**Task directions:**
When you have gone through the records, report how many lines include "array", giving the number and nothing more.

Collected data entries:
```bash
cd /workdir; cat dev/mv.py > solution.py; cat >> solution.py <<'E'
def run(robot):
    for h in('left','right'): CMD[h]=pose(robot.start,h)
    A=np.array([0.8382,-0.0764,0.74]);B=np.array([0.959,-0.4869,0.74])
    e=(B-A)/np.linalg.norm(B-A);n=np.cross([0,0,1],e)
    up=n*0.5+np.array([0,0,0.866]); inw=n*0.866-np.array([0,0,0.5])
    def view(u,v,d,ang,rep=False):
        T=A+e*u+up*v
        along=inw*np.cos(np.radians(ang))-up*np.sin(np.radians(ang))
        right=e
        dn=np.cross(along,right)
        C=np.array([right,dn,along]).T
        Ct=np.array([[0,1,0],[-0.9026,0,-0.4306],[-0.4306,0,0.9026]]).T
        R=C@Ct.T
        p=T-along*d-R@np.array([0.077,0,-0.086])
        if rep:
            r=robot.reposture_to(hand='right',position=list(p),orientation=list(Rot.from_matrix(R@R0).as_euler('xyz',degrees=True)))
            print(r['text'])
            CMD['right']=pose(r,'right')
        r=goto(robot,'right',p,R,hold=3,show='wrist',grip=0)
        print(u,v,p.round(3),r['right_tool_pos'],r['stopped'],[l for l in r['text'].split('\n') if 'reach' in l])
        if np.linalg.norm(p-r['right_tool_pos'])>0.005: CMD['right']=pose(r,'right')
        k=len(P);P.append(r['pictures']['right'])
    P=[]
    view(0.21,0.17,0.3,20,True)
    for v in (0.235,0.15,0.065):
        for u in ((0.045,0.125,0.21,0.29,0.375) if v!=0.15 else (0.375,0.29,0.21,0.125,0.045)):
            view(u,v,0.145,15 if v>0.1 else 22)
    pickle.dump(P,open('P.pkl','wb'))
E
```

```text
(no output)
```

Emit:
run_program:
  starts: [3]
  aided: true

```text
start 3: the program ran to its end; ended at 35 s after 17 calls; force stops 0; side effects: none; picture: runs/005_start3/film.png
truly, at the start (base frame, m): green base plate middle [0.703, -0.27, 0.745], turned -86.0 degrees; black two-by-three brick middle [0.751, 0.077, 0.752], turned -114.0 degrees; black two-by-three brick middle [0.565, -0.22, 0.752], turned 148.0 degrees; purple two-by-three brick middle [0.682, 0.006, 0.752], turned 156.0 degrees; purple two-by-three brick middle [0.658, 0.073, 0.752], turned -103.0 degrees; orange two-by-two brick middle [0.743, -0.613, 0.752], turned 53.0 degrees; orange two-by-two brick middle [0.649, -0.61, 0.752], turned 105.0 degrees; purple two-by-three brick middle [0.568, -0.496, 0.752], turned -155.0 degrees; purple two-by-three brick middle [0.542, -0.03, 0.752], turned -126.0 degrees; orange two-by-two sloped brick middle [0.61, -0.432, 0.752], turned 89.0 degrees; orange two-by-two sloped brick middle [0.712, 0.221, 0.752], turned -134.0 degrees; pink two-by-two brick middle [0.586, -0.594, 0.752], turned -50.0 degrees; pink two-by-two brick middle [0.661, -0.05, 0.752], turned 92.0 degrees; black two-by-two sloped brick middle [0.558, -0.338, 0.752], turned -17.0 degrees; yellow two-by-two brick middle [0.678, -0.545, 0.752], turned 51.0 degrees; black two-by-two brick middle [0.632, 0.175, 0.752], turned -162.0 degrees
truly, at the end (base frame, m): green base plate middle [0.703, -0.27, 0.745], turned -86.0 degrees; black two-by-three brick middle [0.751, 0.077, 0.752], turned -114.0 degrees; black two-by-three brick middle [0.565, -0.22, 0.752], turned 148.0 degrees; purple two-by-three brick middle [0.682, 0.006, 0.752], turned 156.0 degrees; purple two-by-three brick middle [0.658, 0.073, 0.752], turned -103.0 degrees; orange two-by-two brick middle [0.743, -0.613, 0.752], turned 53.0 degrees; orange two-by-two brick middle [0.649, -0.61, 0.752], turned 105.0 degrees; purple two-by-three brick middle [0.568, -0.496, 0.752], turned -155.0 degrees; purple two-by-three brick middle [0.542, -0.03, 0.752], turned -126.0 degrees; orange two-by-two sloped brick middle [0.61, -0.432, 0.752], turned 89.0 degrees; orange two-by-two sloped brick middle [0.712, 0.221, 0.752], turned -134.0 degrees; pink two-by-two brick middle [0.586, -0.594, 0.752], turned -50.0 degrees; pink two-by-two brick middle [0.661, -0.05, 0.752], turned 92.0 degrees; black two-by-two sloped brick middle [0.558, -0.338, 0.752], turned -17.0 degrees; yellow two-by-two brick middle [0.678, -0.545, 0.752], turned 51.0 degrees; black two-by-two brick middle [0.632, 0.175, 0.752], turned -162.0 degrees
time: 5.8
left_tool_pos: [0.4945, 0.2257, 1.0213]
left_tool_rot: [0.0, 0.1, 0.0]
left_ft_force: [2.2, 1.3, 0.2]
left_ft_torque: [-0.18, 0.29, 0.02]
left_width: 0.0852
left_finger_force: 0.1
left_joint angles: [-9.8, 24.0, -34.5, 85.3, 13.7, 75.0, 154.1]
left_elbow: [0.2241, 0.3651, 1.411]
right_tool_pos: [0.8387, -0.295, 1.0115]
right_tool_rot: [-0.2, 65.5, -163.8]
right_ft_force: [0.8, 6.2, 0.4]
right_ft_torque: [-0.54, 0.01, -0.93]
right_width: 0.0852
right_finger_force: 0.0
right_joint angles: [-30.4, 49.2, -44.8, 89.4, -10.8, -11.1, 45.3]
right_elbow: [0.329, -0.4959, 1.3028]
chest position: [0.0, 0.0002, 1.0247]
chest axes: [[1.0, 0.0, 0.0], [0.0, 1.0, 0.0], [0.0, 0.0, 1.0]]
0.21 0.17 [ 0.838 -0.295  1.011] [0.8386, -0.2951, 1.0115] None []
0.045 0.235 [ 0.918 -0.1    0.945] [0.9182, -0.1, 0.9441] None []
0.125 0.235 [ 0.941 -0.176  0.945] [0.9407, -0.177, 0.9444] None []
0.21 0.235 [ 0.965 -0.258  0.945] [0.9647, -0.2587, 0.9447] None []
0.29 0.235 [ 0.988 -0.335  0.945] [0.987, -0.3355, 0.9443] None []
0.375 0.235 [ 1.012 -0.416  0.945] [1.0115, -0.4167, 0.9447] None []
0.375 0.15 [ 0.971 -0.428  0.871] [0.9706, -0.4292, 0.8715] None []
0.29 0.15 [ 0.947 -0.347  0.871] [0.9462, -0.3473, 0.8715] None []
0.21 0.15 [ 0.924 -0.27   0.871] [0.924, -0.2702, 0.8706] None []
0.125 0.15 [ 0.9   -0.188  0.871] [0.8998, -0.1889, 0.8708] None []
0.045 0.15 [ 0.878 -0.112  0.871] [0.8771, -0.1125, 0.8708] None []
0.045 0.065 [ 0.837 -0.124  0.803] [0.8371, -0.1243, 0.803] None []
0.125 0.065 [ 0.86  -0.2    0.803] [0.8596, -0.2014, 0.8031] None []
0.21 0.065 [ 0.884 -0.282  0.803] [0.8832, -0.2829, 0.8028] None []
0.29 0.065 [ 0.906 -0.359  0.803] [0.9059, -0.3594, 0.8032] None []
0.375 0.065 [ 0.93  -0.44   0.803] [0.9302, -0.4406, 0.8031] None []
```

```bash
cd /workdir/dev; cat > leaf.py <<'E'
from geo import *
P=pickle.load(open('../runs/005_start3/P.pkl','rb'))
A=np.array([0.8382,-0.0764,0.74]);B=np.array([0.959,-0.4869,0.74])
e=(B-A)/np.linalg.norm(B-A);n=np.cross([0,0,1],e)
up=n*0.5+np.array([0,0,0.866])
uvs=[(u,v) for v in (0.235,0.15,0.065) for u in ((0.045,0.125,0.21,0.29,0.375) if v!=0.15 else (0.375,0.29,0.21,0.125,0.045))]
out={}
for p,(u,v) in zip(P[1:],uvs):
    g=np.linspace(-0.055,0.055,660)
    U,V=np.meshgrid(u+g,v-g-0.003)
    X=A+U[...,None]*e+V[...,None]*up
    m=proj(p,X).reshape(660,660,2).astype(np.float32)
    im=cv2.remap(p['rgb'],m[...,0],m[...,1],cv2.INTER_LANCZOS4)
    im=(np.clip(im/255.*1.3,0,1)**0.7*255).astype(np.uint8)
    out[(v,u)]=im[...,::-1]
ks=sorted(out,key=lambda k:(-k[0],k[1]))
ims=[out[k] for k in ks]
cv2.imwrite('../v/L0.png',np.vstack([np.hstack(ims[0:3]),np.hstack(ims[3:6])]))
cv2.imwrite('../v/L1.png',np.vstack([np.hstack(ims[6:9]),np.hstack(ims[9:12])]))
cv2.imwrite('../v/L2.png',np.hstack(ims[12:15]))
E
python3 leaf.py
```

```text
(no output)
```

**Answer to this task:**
7